Freedom & Free Beer: Musikpiraten hoffen auf Erfolg bei neuer Gema-Klage

Wegen des Streits um pseudonym veröffentlichte Musikstücke muss sich der Verein Musikpiraten ein weiteres Mal vor Gericht verantworten. In diesem Fall verlange die Musikverwertungsgesellschaft Gema Tantiemen für mehrere Werke, die im Jahr 2012 auf dem Sampler Freedom & Free Beer(öffnet im neuen Fenster) veröffentlicht wurden, teilte der Verein mit(öffnet im neuen Fenster) . Eine frühere Klage hatten die Musikpiraten in letzter Instanz verloren .
Hintergrund der Klage ist die sogenannte Gema-Vermutung: Wer Musik öffentlich aufführt oder gewerblich nutzt, muss entweder beweisen, dass die Werke nicht der Gema unterliegen, oder er muss Gebühren zahlen. Für den Nachweis der Gema-Freiheit verlangt die Gesellschaft eine Bestätigung der Künstler unter deren bürgerlichem Namen.

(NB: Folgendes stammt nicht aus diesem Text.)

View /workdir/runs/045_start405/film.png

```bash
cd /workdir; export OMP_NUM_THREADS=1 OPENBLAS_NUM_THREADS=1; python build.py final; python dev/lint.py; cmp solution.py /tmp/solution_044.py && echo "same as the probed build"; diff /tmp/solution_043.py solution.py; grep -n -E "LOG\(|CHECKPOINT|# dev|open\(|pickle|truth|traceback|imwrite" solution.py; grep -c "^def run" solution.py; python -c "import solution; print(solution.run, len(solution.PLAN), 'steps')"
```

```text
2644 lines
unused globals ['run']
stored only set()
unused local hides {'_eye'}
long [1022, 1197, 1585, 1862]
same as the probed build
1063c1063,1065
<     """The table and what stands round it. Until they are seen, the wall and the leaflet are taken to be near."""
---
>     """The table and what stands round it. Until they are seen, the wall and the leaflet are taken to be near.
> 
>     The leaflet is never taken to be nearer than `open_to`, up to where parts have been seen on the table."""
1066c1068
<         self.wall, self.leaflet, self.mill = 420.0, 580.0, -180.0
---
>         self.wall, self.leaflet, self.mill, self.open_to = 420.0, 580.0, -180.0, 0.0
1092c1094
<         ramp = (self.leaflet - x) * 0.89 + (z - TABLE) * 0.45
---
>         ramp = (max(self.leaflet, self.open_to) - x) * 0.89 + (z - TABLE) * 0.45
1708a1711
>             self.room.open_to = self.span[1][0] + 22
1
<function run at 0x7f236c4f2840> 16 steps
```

Auf dem Sampler befindet sich jedoch ein Stück des Berliner Rappers Tapete, der sich weigert, der Gema seinen bürgerlichen Namen mitzuteilen. Der zweite Fall betrifft die italienische Sängerin Marinella Mastrosimone, deren unter CC-Lizenz veröffentlichtes Lied "Ophelia's Song" für den Sampler geremixt wurde. Ein weiteres beanstandetes Stück stammt von der US-amerikanischen Band Texasradiofish, die ihre Musik unter Creative Commons veröffentlicht, und deren zwei Mitglieder der Gema ebenfalls nicht ihren Namen nennen wollen.
Tapete ist anerkannter Künstlername
Die Musikpiraten hoffen darauf, bei der neuen Klage mehr Glück vor dem Amtsgericht Frankfurt am Main zu haben. "Es gibt durchaus Ermessensspielraum der Richter und vor allem noch kein Grundsatzurteil dazu, wie mit anonymen und pseudonym veröffentlichten Werken zu verfahren ist" , sagte der Vereinsvorsitzende Christian Hufegard auf Anfrage von Golem.de. Wobei die Richter im Falle von Texasradiofish bereits bei der ersten Klage im Sinne der Gema entschieden hatten. Das Landgericht Frankfurt am Main hatte das Urteil bestätigt und wegen des geringen Streitswerts von 68 Euro eine Grundsatzentscheidung vor dem Bundesgerichtshof in Karlsruhe verweigert.
Im Fall von Tapete könnte sich das Frankfurter Amtsgericht aber anders entscheiden. "Ich habe es geschafft, meinen Künstlernamen in den Personalausweis eintragen zu lassen, und kann deswegen jetzt alles mit 'Tapete' unterschreiben. Auf meinen Gema-Listen wird nichts mehr stehen außer 'Tapete' und höchstens meine Postfachadresse" , sagte der Künstler in einem Interview mit der Tageszeitung(öffnet im neuen Fenster) (taz). Dies scheint der Gema bislang aber nicht zu reichen.
Möglicherweise wird die Gema-Vermutung auf längere Frist hin verschwinden. Zwar hält die Bundesregierung weiter daran fest , doch wurde im Jahr 2013 die Cultural Commons Collecting Society (C3S) als Alternative zur Gema gegründet. Falls diese selbst einen nennenswerten Katalog aufgebaut habe, könnte die Gema nicht mehr einfach vermuten, dass ein Stück tatsächlich ihr zugeordnet sei, hatte ein C3S-Vertreter auf dem 30C3-Kongress gesagt .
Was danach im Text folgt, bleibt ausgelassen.